Seal has picturesque history

3/2/2003
BY JACK BAESSLER
BLADE STAFF WRITER
  • Seal-has-picturesque-history-2

  • Ohio's Great Seal continues to be a work in progress, regularly redone with and without the OK of the General Assembly.

    In early years, the changes to the seal's rural landscape often were unsanctioned and usually had to do with adding or removing things like a canal boat, river, or snowcapped mountain.

    The Great Seal went through many changes between 1803, above, and 1967, below.
    The Great Seal went through many changes between 1803, above, and 1967, below.

    The first emblem, of unknown authorship, was adopted in 1803 and was very crude, with eyes on the face of a rising sun, a former Ohio Historical Society official said.

    Some seals carried 1802 as the date of Ohio statehood rather than 1803, reflecting the prevailing opinion in the state's infancy that it became a state with the signing of the state constitution on Nov. 29, 1802, rather than a few months later, in 1803, when the state legislature first met.

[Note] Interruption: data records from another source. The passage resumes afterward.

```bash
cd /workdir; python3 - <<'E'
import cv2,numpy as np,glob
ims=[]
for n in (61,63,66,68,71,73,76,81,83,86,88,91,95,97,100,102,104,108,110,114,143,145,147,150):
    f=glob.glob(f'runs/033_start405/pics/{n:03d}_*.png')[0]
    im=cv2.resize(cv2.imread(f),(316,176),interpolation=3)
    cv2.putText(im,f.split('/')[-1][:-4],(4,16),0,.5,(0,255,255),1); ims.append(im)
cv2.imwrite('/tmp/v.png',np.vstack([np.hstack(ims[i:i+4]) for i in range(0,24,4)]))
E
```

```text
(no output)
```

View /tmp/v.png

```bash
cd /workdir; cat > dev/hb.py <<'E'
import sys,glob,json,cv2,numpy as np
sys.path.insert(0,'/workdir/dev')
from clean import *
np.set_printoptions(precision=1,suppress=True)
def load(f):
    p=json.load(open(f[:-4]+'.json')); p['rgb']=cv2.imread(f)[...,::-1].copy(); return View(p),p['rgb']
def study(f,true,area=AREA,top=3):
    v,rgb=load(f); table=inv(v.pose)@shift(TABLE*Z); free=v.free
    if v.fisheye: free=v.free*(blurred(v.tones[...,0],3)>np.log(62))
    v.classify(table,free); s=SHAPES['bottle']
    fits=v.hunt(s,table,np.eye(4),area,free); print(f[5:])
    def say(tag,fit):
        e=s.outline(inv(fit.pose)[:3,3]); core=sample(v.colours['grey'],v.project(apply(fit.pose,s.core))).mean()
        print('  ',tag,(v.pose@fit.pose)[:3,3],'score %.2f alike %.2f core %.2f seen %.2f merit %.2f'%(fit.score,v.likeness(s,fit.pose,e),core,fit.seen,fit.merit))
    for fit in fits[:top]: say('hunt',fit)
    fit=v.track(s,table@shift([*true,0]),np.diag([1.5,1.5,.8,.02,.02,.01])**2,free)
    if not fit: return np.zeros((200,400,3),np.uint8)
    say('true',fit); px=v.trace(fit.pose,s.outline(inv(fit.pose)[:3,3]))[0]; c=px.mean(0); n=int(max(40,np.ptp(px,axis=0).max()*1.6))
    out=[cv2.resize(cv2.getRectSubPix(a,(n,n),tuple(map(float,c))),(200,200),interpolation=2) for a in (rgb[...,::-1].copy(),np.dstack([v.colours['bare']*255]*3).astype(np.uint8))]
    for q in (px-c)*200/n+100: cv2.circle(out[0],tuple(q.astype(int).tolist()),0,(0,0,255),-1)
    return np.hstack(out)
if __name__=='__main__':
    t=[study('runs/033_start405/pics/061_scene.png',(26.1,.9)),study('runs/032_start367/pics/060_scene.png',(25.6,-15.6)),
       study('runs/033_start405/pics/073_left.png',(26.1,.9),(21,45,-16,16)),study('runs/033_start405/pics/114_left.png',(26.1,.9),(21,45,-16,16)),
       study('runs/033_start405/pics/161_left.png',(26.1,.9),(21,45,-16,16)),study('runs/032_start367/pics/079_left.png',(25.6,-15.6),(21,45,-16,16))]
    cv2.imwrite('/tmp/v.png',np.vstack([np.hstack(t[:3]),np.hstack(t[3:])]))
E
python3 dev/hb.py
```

    Rush R. Sloane, a Sandusky lawyer and a member of Ohio's State Centennial Commission, writing in 1903 on the seal's numerous transformations, found it an outrage that the state had no law covering the seal for more than 60 years beginning in 1805.

    “What a singular oversight in legislation!” he wrote. “Is it not remarkable that in this long period of years some of the state officials, the codifiers of the statutes, or the members of the constitutional convention of 1851, among whom were many of the ablest lawmakers of the state, should not have discovered it?”


    To him, the use of a great seal was a centuries-old tradition essential to assuring the authenticity of important documents.

    In its earliest years, Ohio's Great Seal took form in sealing wax melted onto paper, said Tom Rieder, reference archivist for the Ohio Historical Society. Later, small hand presses embossed the seal on paper.

    It can be used only by the governor's office and is surrounded with the words “The Great Seal of the State of Ohio.” Other state and local officials use seals without that wording.

    The original Ohio Constitution provided for the creation of a state seal, but left its contents to be set by the General Assembly.

    In 1868, a law required a sheaf of wheat in the foreground and a bundling of 17 arrows because Ohio was the 17th state in the Union.

    Despite the law, various versions abounded, leading legislators in 1967 to standardize its design.